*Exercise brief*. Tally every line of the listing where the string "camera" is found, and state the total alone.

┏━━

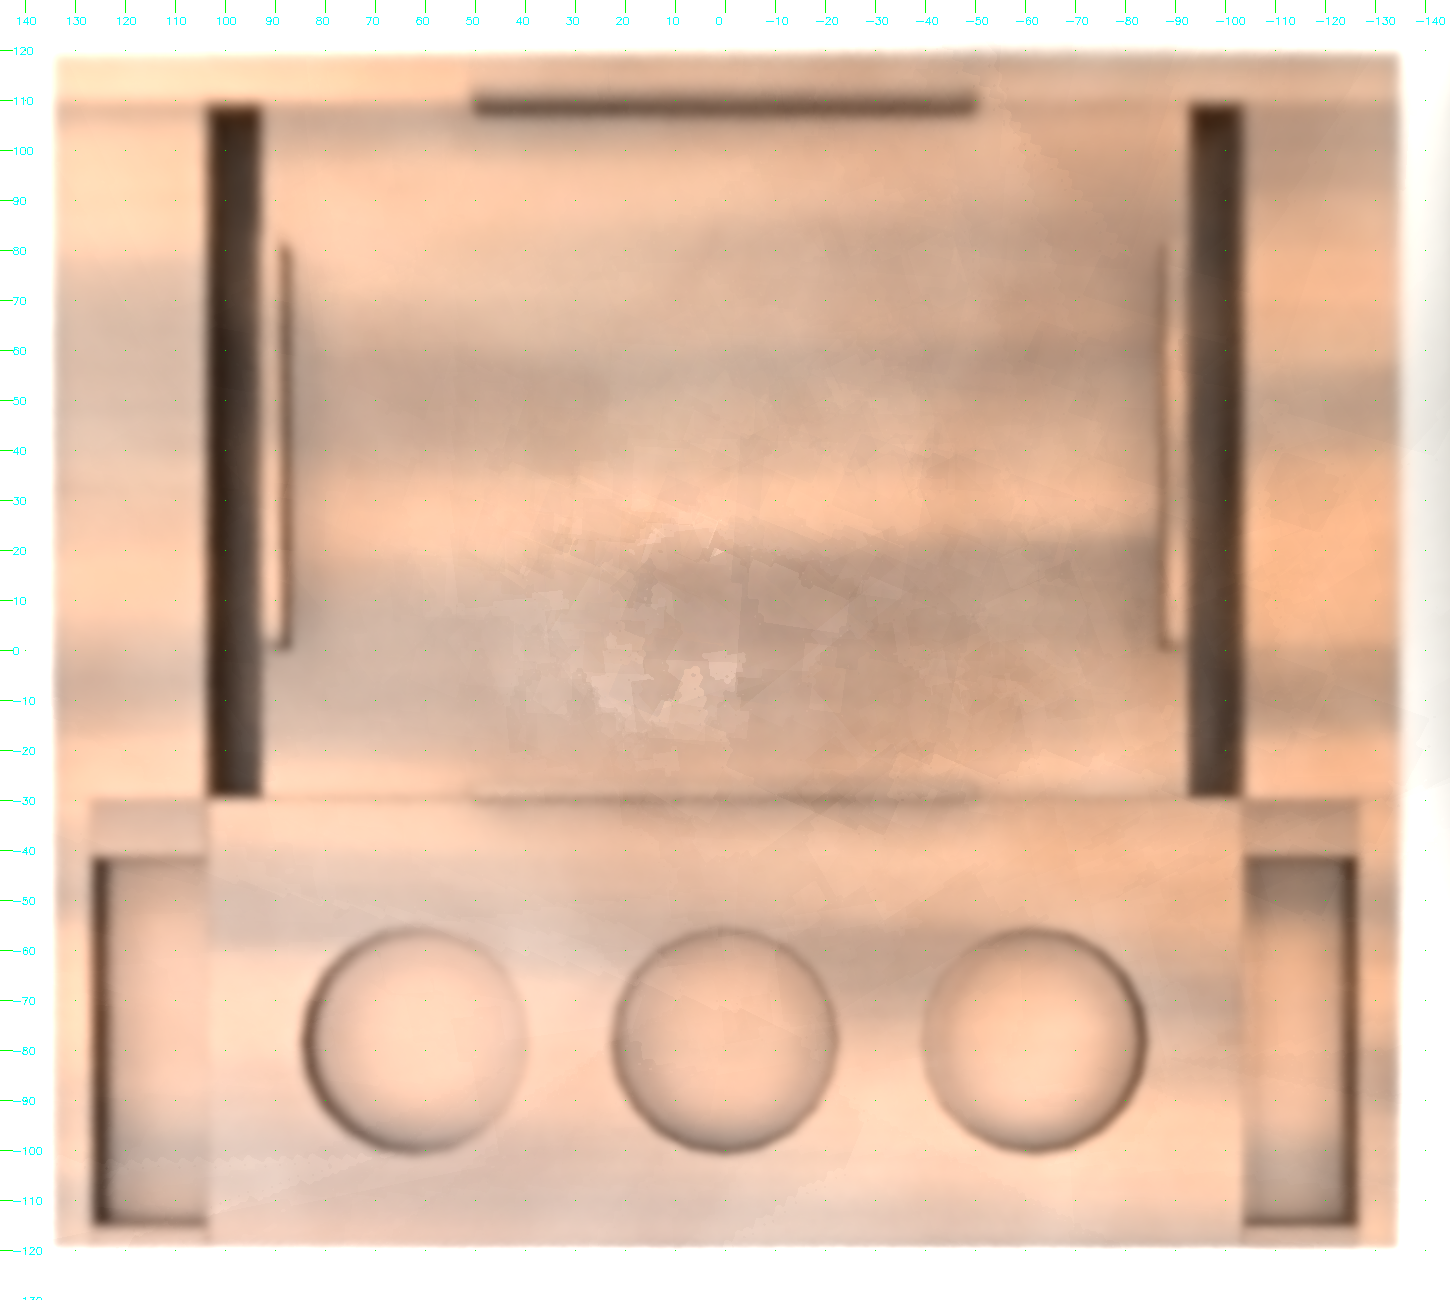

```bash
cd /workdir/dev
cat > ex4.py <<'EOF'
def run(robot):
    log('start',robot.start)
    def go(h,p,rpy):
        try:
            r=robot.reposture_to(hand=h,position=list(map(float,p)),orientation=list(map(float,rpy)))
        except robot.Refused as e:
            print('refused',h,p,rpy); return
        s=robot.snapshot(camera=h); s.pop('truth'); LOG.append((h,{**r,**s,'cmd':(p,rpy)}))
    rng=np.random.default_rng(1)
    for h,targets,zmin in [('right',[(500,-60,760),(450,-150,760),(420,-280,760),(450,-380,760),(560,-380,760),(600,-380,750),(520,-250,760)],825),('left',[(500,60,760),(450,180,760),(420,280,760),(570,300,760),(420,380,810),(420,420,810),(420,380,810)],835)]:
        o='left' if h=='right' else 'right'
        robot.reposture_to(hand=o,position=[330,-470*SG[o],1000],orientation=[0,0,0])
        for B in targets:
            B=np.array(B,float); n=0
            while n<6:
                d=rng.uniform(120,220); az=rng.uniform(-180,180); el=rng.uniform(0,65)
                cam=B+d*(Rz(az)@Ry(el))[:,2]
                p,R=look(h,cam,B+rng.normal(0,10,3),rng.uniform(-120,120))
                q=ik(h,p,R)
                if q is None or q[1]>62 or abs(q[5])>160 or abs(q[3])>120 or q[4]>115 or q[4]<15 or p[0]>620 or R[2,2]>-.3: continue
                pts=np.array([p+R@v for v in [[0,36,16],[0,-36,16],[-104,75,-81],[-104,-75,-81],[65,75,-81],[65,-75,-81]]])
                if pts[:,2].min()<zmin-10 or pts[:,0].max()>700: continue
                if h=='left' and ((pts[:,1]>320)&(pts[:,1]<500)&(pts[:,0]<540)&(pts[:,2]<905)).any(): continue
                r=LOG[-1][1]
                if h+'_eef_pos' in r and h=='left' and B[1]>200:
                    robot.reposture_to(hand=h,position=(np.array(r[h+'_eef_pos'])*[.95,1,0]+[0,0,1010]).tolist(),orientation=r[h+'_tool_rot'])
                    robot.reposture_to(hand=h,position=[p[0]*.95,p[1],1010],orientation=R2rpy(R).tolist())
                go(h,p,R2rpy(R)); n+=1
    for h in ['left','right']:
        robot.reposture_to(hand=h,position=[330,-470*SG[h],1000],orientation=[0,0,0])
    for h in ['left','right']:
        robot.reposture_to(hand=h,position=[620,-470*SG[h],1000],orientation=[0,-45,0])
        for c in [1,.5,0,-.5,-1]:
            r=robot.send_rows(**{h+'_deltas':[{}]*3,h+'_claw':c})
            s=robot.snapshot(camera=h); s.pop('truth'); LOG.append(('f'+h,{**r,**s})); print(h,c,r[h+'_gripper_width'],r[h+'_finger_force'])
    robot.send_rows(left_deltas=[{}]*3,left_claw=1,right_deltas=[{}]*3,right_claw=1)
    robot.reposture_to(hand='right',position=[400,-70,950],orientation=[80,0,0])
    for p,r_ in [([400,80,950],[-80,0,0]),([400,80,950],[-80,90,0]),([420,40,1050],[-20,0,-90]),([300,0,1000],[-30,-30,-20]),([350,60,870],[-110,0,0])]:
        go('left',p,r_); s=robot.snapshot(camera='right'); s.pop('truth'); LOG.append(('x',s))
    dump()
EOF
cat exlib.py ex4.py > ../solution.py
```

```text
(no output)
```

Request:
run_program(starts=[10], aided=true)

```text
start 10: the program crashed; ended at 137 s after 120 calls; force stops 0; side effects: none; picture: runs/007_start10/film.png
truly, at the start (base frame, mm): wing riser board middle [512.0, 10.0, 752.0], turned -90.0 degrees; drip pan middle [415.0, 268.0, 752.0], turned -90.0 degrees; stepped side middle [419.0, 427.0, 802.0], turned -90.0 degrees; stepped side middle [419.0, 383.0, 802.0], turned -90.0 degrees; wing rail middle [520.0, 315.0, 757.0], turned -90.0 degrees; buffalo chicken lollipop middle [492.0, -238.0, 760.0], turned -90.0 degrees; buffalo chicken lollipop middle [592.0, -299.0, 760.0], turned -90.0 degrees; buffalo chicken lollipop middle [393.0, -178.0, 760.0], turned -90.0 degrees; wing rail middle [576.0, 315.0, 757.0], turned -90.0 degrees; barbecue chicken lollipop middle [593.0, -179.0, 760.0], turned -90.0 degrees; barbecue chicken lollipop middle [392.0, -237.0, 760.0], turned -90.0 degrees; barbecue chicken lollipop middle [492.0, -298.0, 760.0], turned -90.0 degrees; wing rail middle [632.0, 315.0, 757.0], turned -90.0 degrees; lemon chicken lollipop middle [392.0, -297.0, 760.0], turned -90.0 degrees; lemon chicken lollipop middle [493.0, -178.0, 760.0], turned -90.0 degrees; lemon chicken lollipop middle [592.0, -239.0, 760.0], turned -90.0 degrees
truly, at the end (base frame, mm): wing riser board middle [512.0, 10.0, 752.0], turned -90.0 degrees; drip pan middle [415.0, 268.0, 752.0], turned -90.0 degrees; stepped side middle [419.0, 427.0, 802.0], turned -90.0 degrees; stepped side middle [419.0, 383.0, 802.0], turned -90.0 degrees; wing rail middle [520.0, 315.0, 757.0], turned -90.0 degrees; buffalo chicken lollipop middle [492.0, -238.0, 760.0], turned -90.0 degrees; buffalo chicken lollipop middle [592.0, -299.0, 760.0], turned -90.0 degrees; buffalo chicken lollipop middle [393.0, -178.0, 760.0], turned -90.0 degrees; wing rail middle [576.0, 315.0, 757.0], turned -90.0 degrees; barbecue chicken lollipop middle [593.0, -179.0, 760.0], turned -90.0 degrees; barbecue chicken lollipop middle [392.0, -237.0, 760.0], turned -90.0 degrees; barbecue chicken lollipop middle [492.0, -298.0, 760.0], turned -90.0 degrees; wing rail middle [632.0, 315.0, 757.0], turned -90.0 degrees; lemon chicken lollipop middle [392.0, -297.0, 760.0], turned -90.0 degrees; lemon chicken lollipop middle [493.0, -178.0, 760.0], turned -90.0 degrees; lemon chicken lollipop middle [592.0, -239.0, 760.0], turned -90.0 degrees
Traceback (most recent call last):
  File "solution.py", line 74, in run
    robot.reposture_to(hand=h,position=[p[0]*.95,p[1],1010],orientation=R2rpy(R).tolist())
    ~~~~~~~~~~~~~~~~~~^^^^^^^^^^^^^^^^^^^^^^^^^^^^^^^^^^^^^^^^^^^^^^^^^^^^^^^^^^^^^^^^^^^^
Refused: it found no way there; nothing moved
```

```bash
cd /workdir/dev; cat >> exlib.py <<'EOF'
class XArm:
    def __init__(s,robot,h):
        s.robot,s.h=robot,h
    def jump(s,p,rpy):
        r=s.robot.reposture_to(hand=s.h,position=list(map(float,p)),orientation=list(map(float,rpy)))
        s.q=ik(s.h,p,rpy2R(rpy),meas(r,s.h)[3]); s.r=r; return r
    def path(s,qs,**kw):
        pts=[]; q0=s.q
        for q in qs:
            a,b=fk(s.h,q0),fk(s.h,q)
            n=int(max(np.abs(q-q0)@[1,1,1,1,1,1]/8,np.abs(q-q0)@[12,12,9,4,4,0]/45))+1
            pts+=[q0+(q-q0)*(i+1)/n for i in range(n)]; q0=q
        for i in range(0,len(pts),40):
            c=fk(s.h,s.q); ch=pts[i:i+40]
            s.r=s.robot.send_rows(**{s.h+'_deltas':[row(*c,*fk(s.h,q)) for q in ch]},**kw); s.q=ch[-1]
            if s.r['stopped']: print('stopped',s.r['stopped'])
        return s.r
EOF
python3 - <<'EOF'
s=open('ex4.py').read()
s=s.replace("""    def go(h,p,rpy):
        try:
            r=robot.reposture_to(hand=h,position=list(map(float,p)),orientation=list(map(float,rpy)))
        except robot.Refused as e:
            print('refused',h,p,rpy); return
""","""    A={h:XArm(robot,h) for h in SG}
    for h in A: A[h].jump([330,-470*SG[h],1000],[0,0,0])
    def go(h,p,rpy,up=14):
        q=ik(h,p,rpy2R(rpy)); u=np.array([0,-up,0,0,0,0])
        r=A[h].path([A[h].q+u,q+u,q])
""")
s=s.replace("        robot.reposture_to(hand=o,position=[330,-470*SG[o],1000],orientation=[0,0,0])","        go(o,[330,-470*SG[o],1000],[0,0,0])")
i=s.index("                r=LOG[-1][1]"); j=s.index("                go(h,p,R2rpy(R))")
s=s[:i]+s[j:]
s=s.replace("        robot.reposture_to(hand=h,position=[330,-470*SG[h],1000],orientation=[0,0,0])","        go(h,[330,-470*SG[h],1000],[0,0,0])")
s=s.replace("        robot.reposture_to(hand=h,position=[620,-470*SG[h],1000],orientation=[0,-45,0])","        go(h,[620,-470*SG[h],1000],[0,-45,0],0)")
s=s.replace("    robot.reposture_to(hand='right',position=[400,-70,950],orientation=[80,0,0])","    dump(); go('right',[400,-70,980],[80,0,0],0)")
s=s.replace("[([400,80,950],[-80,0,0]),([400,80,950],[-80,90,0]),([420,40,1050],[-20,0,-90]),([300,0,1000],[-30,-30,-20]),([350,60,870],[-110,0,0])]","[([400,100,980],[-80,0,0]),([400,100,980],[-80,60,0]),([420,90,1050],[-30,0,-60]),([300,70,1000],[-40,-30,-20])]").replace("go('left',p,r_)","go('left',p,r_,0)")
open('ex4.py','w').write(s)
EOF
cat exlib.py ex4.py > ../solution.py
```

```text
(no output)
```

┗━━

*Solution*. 3